Vinicius Dallacqua [00:06:06]:
Yeah. The the I mean, the benchmarks and, it has to serve a purpose. Right? And if you're just benchmark like, if you're micro focusing on things, they might not be painting a good picture for even what you're even trying to measure. This actually brings to a very interesting conversation that I've had a chance to have at JS Nation, in Amsterdam couple of couple of weeks back with Ryan, from SolidJS and Atila. So we were talking about how can one build a well structured benchmark to test, different frameworks on some aspects. Right? And we started talking about how it would be good to have something that can bring towards web vitals because it's something we already kinda have standardized. And and that's how we can also measure actual impact and, like, break down different threshold, like, different kind of common problems where you can try to build correlations and build a good delta between different frameworks. Like, what kind of strategies pays off the most.

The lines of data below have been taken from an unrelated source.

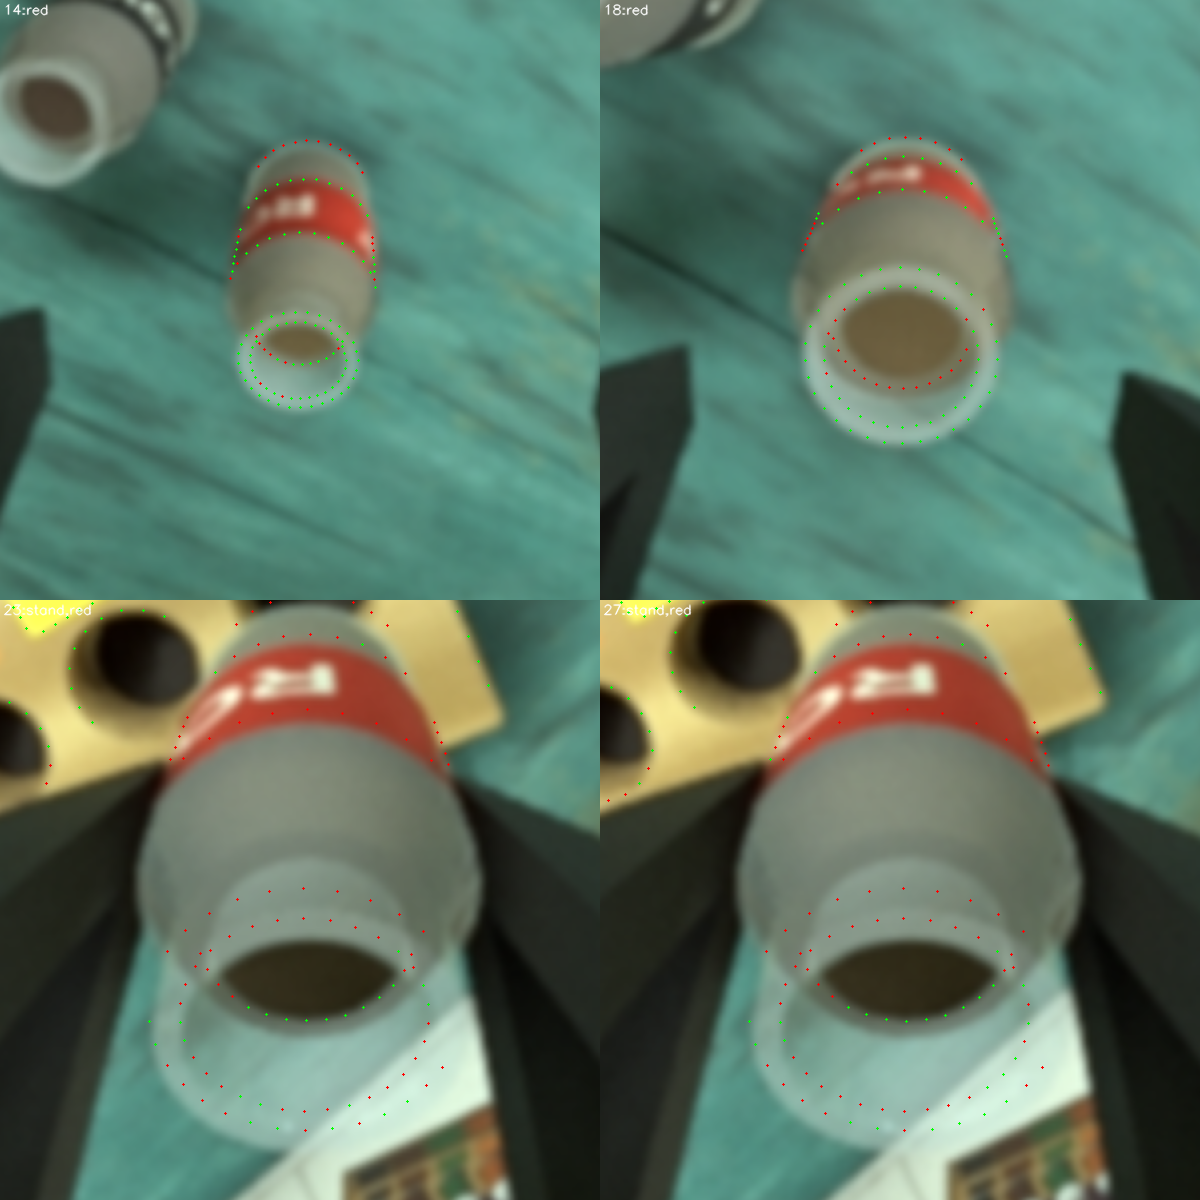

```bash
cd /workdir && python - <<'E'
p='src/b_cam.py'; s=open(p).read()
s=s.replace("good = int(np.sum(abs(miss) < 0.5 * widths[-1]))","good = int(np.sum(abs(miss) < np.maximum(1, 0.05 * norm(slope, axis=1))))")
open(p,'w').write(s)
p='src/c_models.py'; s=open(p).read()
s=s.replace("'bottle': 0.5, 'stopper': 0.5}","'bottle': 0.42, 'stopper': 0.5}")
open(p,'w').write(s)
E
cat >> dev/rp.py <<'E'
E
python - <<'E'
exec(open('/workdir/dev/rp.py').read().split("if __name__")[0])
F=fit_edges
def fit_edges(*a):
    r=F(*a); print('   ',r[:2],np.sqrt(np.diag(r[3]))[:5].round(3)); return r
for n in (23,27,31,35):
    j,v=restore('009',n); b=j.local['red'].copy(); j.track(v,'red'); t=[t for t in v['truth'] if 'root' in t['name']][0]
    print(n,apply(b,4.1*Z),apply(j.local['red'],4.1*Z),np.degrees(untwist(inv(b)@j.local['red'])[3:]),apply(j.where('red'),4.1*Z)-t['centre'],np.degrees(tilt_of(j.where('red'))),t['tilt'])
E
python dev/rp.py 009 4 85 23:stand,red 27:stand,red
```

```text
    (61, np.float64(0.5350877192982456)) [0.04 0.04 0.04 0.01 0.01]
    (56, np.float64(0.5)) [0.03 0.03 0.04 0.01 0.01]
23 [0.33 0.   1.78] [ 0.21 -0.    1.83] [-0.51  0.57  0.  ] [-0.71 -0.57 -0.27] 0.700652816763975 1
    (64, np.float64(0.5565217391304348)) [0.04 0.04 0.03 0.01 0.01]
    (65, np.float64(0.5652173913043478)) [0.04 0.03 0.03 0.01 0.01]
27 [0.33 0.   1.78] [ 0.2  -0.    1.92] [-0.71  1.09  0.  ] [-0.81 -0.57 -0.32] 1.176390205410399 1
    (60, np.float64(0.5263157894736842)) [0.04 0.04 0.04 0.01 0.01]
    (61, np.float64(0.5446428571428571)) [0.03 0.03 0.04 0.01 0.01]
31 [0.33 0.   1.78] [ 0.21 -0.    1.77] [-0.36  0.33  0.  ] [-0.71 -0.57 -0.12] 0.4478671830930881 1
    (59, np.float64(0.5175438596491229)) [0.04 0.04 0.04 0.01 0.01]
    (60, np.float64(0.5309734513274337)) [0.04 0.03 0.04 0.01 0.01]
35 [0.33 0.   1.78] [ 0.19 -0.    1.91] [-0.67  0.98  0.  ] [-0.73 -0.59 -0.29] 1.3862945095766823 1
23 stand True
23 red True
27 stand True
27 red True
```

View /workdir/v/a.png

Vinicius Dallacqua [00:07:15]:
Right? Because Solid does it one way, React does it about that. So it cannot necessarily measure them apples to apples in a way. So let and so you need to try to establish, like, a good baseline of how can you benchmark those kind of things there. Does in the end, just deliver the kind of similar results, but they'll do it differently. So I'm not really trying to benchmark in a way the framework itself, but different strategies that they use.
Dan Shappir [00:07:38]:
Yeah. It's a it's an interesting conversation. First of all, it's worth mentioning that Ryan is kind of a regular guest here on the podcast. We've had him quite a number of times.
Steve Edwards [00:07:47]:
Mhmm.
Dan Shappir [00:07:48]:
And he's an incredible smart person. Because like you said, he's the creator of solid, solid start. He's also kind of the CEO of signals, Really popularized that. And he's also one of the people most knowledgeable about frameworks in general. I mean, he he won't like his his hobby is to get his hands on, you know, more or less every framework out there and then do all sorts of comparative testing and analysis and whatnot. So, yes, if if anybody is knowledgeable about how to best compare performance in other aspects of frameworks, it's probably Ryan. It's also worth mentioning a tool created by the quick people called mitosis, which you can actually use it to compile, like, sort of pseudo code, like react like pseudo code into various frameworks, and then you can kind of more easily build the same application using different frameworks and then be able to compare it. Because like you were saying, if we want to get away from micro benchmarks and we want to actually compare real applications built in various frameworks, we run right into the problem of the overhead of building and maintaining Mhmm.
Dan Shappir [00:09:10]:
Sophisticated applications in a variety of frameworks and, you know, who wants to do that. I just do want to mention that there's an alternative approach if you're interested in the performance of various frameworks. And I actually gave a talk about that at at several conferences, including, I think, JS nation a year before, which is to use RAM data to compare the performance of framework. So you're not looking, like, at a specific application. You're looking across all websites built with a particular framework, and then you're not so much saying, like, how fast will my application be with this framework? You're more looking at how likely am I going to how likely is it that I'll be able to build the fast website or web app using a particular framework? And you might say
Vinicius Dallacqua [00:10:04]:
Exactly.
Dan Shappir [00:10:05]:
This framework is more likely to produce, faster websites or web apps, and this one is less likely. You know, not surprising the one that is least likely is angular, and the ones that are most likely are quick, solid, svelte, you know, these. But it's really you really need to be careful about mixing correlation and causation. Like, for example, people who use QUIC are people who are more likely to be concerned about web performance. So is are they producing faster websites because they're using QUIC? Or are they producing faster websites because there are people that care about web performance and then so they know what to do, and they also happen to be using QUIC for that reason. So you need to be kind of careful with with doing these types of conclusions.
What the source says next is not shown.